Nacido el 25 de enero 1930, durante aquella década la Villa Epecuén (se fundó en 1921) comenzó a ser uno de los destinos turísticos más visitados del país. Un estudio había determinado que “un litro de agua del lago tenía 340 gramos de sales y minerales, una relación 10 a 1 con el mar”, afirma el licenciado Gastón Partarrieu, autor de Epecuén, lo que el agua se llevó, entre otros libros del tema. “El rumor que las aguas del lago eran la última esperanza ante males como la artritis, artrosis y ciertas enfermedades de la piel, lo fue haciendo cada día más renombrado”, cuenta.
Se hizo una villa a orillas del lago, que siempre tuvo una relación caprichosa con su cota; había años que tenía mucha, otros no tanto. La mayoría de las veces, el agua se retiró y hubo que mudar balnearios. Las virtudes medicinales del lago, nunca se fueron. Y Pablo siempre estuvo ahí.
“Ver las ruinas que son asociadas con algo muerto y verlo a Pablo como único sobreviviente de esa tragedia lo ha convertido en un personaje muy asociado a Epecuén”, afirma Partarrieu.

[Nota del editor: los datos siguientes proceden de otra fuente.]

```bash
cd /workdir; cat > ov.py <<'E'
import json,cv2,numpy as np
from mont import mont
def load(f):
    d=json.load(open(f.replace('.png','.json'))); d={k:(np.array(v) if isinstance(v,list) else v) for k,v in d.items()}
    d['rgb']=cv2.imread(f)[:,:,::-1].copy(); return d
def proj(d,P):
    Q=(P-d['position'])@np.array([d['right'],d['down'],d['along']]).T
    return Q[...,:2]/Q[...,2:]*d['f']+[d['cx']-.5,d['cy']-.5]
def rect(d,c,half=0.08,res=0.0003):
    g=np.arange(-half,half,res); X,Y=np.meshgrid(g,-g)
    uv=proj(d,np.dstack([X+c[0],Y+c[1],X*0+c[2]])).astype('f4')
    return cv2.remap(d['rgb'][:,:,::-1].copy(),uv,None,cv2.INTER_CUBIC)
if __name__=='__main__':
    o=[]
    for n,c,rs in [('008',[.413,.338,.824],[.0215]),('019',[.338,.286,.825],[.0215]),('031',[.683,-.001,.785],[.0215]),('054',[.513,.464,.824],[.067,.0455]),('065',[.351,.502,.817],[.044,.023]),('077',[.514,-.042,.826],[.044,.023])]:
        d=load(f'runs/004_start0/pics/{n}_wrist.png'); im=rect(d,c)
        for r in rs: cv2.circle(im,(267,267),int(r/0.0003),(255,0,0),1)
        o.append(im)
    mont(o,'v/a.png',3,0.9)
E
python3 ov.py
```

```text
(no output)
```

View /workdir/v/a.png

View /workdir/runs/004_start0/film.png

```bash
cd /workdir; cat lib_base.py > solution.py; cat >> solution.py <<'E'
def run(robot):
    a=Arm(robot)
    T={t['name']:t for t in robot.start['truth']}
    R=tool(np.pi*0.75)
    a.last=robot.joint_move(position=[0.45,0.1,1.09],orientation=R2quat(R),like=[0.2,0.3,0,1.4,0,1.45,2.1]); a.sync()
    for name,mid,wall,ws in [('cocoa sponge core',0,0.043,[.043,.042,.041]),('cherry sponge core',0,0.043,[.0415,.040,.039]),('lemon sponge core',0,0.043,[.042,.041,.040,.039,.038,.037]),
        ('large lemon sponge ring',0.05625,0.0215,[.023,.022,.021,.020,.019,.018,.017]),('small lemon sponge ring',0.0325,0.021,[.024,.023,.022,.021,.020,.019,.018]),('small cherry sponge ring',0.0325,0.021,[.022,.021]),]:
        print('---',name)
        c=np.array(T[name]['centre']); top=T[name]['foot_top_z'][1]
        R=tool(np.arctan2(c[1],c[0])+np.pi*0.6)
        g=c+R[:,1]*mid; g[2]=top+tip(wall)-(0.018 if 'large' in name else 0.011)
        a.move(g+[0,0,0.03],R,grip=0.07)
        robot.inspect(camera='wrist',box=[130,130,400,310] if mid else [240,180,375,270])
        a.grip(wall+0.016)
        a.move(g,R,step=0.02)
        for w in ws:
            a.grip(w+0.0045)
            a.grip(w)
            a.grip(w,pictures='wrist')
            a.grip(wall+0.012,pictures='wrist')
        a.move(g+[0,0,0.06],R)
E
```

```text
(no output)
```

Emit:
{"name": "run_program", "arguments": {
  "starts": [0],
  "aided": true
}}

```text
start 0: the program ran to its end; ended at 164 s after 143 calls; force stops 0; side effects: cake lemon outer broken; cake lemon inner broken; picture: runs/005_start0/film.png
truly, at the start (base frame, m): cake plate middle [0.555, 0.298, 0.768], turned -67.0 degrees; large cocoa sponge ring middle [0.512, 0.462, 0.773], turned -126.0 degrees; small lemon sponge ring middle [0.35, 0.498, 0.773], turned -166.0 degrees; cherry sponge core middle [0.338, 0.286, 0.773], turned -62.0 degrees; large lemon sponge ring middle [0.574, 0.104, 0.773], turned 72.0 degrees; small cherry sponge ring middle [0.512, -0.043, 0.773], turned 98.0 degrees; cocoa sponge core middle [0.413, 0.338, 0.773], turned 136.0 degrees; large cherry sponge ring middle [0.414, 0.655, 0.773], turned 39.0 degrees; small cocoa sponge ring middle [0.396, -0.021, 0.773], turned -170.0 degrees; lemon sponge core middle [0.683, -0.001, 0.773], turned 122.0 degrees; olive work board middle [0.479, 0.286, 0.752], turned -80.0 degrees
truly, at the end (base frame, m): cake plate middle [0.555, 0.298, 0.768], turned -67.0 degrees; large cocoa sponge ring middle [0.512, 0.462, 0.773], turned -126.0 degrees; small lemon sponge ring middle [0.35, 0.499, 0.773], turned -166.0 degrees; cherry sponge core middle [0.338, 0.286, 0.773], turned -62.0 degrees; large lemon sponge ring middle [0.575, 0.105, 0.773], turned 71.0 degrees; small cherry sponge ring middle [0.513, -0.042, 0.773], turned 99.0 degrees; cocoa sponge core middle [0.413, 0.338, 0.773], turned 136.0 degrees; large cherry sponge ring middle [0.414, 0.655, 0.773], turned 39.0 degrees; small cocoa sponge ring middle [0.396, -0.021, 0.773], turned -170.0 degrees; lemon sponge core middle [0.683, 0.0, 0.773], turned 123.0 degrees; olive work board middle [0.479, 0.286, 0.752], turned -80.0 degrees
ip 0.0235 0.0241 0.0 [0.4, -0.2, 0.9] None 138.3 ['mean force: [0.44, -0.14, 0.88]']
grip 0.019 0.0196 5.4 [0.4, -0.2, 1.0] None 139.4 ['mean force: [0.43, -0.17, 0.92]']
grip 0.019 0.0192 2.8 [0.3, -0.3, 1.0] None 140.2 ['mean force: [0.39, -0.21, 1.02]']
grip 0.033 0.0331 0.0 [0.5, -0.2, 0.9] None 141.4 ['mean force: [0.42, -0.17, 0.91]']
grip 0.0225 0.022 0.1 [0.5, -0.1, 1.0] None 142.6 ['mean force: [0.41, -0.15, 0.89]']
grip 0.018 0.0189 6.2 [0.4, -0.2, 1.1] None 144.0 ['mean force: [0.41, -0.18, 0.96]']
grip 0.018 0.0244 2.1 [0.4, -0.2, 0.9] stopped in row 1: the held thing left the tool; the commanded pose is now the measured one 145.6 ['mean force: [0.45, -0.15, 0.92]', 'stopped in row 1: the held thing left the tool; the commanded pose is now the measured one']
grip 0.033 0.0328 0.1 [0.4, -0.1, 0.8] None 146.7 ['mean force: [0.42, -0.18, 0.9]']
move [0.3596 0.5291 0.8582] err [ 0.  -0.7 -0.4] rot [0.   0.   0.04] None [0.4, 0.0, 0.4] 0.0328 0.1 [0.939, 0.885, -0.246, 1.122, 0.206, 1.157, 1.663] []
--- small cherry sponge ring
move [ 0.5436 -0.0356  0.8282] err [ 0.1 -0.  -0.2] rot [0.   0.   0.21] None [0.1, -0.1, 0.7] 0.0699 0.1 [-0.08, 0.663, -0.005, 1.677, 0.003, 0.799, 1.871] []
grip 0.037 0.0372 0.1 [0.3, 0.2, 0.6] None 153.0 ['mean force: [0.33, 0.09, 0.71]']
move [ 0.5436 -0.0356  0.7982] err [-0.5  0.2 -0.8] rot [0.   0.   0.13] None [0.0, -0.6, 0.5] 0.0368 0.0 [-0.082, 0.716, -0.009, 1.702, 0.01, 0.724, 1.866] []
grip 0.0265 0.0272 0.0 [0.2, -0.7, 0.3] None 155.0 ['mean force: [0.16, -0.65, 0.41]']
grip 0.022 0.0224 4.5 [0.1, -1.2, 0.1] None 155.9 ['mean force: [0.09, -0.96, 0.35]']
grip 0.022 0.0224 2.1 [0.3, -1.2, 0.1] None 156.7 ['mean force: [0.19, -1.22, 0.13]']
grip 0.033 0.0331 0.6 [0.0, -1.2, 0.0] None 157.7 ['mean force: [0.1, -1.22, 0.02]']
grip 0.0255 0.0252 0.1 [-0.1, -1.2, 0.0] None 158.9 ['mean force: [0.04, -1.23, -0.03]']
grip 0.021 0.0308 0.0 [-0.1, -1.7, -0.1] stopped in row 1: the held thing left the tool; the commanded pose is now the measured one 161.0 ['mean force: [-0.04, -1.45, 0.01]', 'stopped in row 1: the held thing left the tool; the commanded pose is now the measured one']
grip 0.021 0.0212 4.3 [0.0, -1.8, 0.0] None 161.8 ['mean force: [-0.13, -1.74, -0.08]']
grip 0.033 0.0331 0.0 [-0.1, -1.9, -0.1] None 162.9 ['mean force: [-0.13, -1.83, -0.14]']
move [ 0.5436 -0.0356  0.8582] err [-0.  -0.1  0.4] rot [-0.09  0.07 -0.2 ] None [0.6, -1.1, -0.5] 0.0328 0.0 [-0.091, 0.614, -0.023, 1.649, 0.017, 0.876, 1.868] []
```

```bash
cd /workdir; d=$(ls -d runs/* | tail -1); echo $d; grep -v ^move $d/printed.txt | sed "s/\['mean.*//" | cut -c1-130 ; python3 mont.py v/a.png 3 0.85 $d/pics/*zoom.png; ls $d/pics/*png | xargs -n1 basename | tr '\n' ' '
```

La tragedia de la inundación sucedió un 10 de noviembre de 1985, en horas de la madrugada. “Ese año las lluvias superaron los 1250 mm y entre septiembre y noviembre precipitaron más de 500 mm”, cuenta Partarrieu.
Se había construido un terraplén de casi cinco metros que terminó cediendo y en pocas horas la villa se inundó. Fue un caos y no hubo una evacuación controlada. Los 1500 habitantes salvaron lo que pudieron. “Ayudamos a las familias que estaban desesperadas”, cuenta Pablo, y en su mirada nonagenaria aún viven los gritos, llantos y plegarias de aquellos que lo perdieron todo.
“En un día desaparecieron 16 hoteles, 150 hospedajes, 50 comercios y centenares de viviendas, la laguna siguió creciendo y el pico máximo llegó en 1994 cuando en ciertos sectores de la exvilla se midió siete metros de profundidad”, relata Partarrieu en su obra.
“Los turistas cuando llegan a las ruinas preguntan por Pablo, y quieren ir a su casa a sacarse fotos y a sus historias”, cuenta Javier Andres, intendente de Adolfo Alsina, quien antes se desempeñó como secretario de turismo. “Es un personaje icónico de Epecuén”.
En enero del 2020, lo nombró “Embajador Cultural y Turístico” del Distrito por “el reconocimiento mundial que con su figura ha colaborado en dar a Carhué y Lago Epecuén”
A sus 92 años, pudo cumplir su sueño de regresar a su pequeña casa a un costado de esas ruinas que señalan sus más queridos recuerdos. “Nunca vi ningún fantasma, ni le tengo miedo a nada y no he visto nada raro, solo luces que caen desde el cielo”, concluye.